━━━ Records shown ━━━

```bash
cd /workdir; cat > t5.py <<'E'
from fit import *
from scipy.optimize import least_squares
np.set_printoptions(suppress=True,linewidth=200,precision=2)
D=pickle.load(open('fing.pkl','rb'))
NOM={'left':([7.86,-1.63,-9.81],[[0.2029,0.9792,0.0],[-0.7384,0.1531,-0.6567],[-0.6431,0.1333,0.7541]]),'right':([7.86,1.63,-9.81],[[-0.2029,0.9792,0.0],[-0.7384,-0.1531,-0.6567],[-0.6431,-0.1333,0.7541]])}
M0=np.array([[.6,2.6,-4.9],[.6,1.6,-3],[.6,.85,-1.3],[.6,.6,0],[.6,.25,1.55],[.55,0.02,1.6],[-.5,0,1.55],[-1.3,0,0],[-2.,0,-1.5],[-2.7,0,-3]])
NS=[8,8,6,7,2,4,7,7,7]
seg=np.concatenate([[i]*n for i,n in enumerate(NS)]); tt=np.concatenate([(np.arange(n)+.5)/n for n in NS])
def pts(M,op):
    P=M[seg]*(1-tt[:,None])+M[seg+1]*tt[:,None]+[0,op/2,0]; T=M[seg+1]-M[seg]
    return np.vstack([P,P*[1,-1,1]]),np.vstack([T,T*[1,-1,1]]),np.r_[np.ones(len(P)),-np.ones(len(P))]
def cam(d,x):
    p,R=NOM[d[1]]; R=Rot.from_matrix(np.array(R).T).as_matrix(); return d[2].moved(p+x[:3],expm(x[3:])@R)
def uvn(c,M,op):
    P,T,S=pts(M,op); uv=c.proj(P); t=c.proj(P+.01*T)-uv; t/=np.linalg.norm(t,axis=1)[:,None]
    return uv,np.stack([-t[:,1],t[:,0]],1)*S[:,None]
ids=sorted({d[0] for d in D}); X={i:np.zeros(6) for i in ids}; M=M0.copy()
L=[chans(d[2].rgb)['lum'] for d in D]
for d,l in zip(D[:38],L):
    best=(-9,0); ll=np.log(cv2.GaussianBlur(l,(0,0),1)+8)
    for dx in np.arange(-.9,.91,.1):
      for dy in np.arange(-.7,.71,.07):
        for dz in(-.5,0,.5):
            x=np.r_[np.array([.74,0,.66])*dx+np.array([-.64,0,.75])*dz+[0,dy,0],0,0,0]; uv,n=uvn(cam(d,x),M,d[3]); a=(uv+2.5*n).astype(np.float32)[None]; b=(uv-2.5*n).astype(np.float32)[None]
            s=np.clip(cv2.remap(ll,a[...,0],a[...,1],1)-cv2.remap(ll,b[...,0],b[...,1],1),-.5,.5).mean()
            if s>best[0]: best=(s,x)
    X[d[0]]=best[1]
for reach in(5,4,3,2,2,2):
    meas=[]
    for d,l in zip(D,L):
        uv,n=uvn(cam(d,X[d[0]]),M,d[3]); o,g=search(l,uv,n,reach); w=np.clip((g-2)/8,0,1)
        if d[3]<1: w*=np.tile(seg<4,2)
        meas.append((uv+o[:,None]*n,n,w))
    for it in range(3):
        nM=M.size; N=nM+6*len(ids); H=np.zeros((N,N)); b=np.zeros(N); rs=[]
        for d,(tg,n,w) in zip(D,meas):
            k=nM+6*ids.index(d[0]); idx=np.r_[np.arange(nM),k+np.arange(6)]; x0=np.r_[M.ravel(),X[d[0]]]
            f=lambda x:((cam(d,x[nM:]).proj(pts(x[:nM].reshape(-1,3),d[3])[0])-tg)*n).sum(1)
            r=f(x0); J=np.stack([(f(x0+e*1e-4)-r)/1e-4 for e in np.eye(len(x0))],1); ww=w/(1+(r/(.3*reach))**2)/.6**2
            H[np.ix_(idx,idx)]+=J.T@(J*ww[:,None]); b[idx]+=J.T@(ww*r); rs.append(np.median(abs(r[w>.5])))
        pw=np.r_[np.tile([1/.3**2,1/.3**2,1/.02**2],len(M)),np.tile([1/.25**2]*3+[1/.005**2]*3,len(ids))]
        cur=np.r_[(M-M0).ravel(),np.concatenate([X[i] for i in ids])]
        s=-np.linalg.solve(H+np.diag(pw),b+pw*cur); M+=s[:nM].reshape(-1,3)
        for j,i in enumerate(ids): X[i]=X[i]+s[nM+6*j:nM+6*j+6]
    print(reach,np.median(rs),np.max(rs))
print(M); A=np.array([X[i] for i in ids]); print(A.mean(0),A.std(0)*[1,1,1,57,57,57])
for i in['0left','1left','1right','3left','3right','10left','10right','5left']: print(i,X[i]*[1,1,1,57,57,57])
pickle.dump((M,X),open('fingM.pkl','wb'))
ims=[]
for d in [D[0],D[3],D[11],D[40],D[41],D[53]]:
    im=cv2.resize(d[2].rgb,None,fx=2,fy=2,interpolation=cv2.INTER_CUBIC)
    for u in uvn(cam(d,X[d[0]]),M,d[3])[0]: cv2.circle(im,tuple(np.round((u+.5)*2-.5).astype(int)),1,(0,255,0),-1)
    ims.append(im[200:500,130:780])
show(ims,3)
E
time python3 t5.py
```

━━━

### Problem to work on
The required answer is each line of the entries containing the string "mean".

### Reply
            s=np.clip(cv2.remap(ll,a[...,0],a[...,1],1)-cv2.remap(ll,b[...,0],b[...,1],1),-.5,.5).mean()
print(M); A=np.array([X[i] for i in ids]); print(A.mean(0),A.std(0)*[1,1,1,57,57,57])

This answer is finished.